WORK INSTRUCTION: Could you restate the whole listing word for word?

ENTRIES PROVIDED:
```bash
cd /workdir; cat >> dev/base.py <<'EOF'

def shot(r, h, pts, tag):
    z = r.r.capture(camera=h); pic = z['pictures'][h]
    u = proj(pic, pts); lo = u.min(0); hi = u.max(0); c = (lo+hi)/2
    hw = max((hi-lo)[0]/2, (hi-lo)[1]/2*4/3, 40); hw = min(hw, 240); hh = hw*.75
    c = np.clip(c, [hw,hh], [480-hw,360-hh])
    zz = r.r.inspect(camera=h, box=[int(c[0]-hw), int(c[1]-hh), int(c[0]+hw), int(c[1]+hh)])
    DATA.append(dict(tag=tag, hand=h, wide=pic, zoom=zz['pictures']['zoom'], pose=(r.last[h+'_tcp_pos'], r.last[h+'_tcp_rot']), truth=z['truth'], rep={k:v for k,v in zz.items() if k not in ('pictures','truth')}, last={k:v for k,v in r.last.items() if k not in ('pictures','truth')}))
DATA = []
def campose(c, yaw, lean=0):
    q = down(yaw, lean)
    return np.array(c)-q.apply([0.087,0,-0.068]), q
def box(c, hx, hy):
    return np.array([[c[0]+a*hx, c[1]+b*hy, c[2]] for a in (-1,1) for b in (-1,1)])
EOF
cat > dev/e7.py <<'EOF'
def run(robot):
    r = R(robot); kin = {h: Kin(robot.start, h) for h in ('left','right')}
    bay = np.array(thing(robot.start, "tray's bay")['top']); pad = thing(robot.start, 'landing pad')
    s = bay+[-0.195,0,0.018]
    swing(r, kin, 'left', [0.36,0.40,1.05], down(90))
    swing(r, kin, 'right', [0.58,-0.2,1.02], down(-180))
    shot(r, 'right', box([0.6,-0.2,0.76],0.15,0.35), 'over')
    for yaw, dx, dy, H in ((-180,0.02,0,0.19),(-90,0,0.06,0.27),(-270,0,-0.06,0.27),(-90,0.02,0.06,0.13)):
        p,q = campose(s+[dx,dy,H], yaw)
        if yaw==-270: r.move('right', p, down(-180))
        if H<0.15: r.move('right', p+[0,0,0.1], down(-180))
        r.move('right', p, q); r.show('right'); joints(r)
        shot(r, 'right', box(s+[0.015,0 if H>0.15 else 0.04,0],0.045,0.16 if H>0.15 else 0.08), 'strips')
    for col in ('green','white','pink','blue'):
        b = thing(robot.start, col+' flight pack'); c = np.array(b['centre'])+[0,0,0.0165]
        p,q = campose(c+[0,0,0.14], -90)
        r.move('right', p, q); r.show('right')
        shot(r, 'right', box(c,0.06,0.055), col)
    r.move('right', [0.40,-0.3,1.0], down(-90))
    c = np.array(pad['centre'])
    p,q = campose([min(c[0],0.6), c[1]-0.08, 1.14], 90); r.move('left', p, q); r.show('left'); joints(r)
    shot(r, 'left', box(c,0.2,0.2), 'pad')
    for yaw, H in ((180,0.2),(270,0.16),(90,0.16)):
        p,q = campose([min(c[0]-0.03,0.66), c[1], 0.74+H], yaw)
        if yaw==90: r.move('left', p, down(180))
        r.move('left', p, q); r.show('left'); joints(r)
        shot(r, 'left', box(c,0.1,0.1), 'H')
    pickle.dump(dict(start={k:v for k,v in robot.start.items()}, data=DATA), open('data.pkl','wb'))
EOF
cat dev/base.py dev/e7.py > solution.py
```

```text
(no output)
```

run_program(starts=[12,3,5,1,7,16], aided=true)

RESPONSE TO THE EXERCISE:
```bash
cd /workdir; cat >> dev/base.py <<'EOF'

def shot(r, h, pts, tag):
    z = r.r.capture(camera=h); pic = z['pictures'][h]
    u = proj(pic, pts); lo = u.min(0); hi = u.max(0); c = (lo+hi)/2
    hw = max((hi-lo)[0]/2, (hi-lo)[1]/2*4/3, 40); hw = min(hw, 240); hh = hw*.75
    c = np.clip(c, [hw,hh], [480-hw,360-hh])
    zz = r.r.inspect(camera=h, box=[int(c[0]-hw), int(c[1]-hh), int(c[0]+hw), int(c[1]+hh)])
    DATA.append(dict(tag=tag, hand=h, wide=pic, zoom=zz['pictures']['zoom'], pose=(r.last[h+'_tcp_pos'], r.last[h+'_tcp_rot']), truth=z['truth'], rep={k:v for k,v in zz.items() if k not in ('pictures','truth')}, last={k:v for k,v in r.last.items() if k not in ('pictures','truth')}))
DATA = []
def campose(c, yaw, lean=0):
    q = down(yaw, lean)
    return np.array(c)-q.apply([0.087,0,-0.068]), q
def box(c, hx, hy):
    return np.array([[c[0]+a*hx, c[1]+b*hy, c[2]] for a in (-1,1) for b in (-1,1)])
EOF
cat > dev/e7.py <<'EOF'
def run(robot):
    r = R(robot); kin = {h: Kin(robot.start, h) for h in ('left','right')}
    bay = np.array(thing(robot.start, "tray's bay")['top']); pad = thing(robot.start, 'landing pad')
    s = bay+[-0.195,0,0.018]
    swing(r, kin, 'left', [0.36,0.40,1.05], down(90))
    swing(r, kin, 'right', [0.58,-0.2,1.02], down(-180))
    shot(r, 'right', box([0.6,-0.2,0.76],0.15,0.35), 'over')
    for yaw, dx, dy, H in ((-180,0.02,0,0.19),(-90,0,0.06,0.27),(-270,0,-0.06,0.27),(-90,0.02,0.06,0.13)):
        p,q = campose(s+[dx,dy,H], yaw)
        if yaw==-270: r.move('right', p, down(-180))
        if H<0.15: r.move('right', p+[0,0,0.1], down(-180))
        r.move('right', p, q); r.show('right'); joints(r)
        shot(r, 'right', box(s+[0.015,0 if H>0.15 else 0.04,0],0.045,0.16 if H>0.15 else 0.08), 'strips')
    for col in ('green','white','pink','blue'):
        b = thing(robot.start, col+' flight pack'); c = np.array(b['centre'])+[0,0,0.0165]
        p,q = campose(c+[0,0,0.14], -90)
        r.move('right', p, q); r.show('right')
        shot(r, 'right', box(c,0.06,0.055), col)
    r.move('right', [0.40,-0.3,1.0], down(-90))
    c = np.array(pad['centre'])
    p,q = campose([min(c[0],0.6), c[1]-0.08, 1.14], 90); r.move('left', p, q); r.show('left'); joints(r)
    shot(r, 'left', box(c,0.2,0.2), 'pad')
    for yaw, H in ((180,0.2),(270,0.16),(90,0.16)):
        p,q = campose([min(c[0]-0.03,0.66), c[1], 0.74+H], yaw)
        if yaw==90: r.move('left', p, down(180))
        r.move('left', p, q); r.show('left'); joints(r)
        shot(r, 'left', box(c,0.1,0.1), 'H')
    pickle.dump(dict(start={k:v for k,v in robot.start.items()}, data=DATA), open('data.pkl','wb'))
EOF
cat dev/base.py dev/e7.py > solution.py
```

```text
(no output)
```

run_program(starts=[12,3,5,1,7,16], aided=true)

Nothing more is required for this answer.